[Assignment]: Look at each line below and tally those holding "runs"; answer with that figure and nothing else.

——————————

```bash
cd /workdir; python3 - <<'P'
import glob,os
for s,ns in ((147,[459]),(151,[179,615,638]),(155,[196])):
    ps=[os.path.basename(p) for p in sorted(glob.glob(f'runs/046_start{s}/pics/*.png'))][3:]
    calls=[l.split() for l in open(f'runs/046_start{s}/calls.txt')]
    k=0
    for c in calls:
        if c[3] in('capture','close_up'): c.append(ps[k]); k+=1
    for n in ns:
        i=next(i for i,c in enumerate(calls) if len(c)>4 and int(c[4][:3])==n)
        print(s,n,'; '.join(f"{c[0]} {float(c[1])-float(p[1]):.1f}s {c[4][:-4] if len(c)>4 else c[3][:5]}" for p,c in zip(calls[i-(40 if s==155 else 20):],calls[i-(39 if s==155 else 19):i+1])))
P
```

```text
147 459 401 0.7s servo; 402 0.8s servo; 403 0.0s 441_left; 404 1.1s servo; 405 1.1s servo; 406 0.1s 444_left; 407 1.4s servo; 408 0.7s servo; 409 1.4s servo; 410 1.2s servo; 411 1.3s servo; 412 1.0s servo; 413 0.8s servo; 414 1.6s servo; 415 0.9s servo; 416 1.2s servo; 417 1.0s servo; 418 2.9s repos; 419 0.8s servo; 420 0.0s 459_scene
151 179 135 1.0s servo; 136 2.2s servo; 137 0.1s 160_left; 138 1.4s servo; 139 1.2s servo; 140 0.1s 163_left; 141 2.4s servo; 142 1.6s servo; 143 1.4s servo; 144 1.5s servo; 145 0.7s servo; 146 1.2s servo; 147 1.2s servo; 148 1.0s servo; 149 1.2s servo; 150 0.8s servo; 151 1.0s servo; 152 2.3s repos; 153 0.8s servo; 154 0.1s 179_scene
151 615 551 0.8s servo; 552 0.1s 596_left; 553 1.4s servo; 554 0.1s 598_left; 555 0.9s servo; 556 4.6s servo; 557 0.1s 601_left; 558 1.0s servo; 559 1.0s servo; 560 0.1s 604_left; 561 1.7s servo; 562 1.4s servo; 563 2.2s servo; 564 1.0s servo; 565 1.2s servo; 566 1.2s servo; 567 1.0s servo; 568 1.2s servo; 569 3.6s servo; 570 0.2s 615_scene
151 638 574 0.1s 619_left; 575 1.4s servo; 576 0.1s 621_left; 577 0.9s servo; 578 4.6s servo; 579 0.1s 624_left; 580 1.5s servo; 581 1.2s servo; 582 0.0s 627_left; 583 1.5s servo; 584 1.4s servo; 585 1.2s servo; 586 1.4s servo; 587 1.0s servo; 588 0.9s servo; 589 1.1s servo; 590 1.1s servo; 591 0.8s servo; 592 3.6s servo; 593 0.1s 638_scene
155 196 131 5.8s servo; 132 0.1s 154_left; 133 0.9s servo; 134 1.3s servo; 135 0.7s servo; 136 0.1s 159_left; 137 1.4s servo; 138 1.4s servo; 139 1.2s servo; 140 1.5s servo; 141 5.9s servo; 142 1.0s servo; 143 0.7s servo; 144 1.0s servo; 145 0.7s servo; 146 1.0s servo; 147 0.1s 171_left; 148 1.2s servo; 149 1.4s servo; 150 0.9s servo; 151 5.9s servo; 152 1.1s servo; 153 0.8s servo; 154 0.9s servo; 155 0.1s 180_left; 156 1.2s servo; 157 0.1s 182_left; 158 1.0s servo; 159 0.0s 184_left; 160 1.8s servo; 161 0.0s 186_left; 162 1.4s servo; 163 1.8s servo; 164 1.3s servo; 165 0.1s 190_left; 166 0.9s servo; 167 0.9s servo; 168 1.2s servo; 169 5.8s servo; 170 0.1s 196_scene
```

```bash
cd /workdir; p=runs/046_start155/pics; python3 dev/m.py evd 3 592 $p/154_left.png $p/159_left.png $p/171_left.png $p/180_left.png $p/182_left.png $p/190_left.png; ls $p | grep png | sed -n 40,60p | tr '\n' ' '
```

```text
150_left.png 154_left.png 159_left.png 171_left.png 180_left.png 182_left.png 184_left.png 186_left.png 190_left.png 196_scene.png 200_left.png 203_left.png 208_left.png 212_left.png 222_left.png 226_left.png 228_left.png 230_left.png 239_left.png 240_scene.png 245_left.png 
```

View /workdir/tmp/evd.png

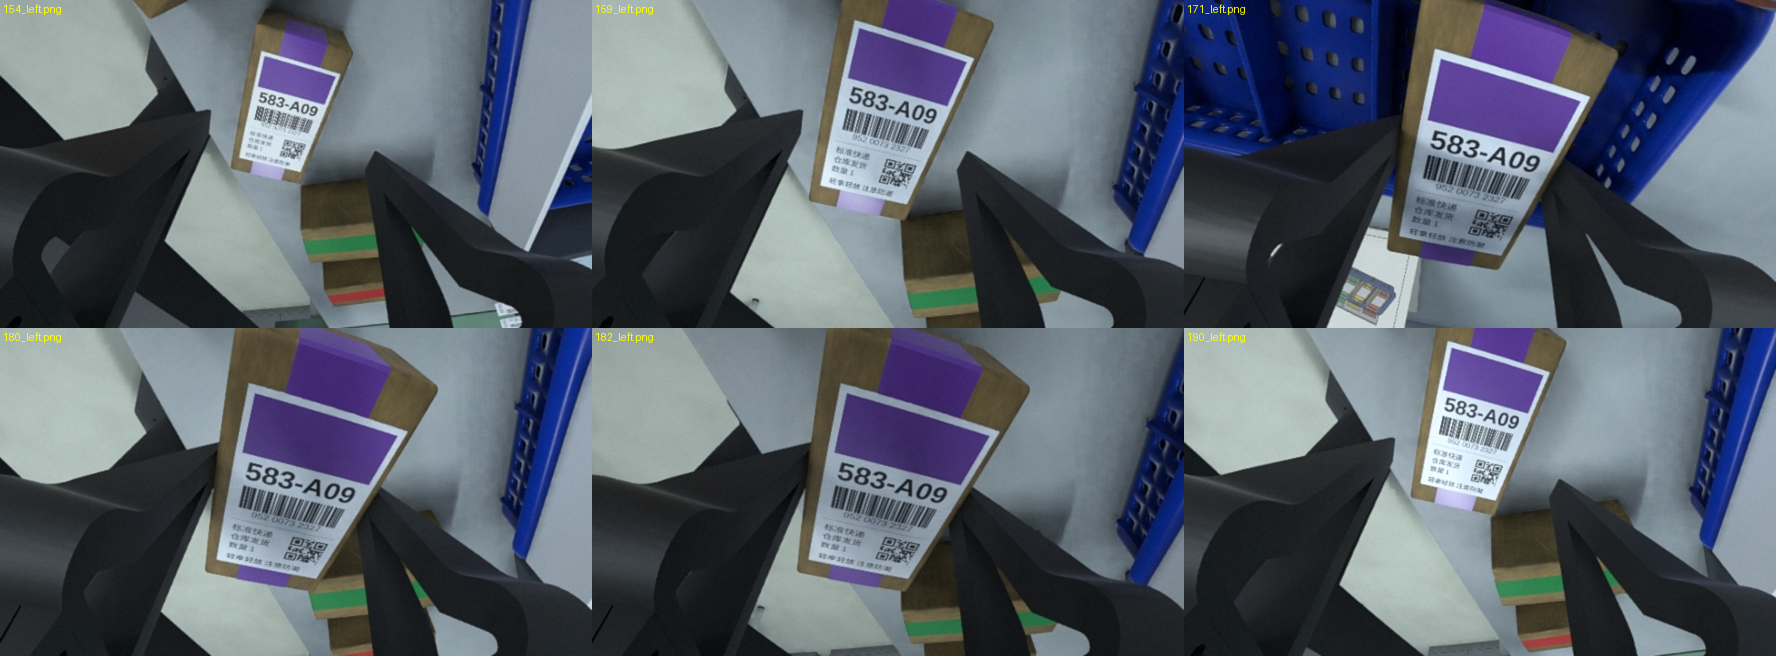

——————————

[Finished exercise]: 3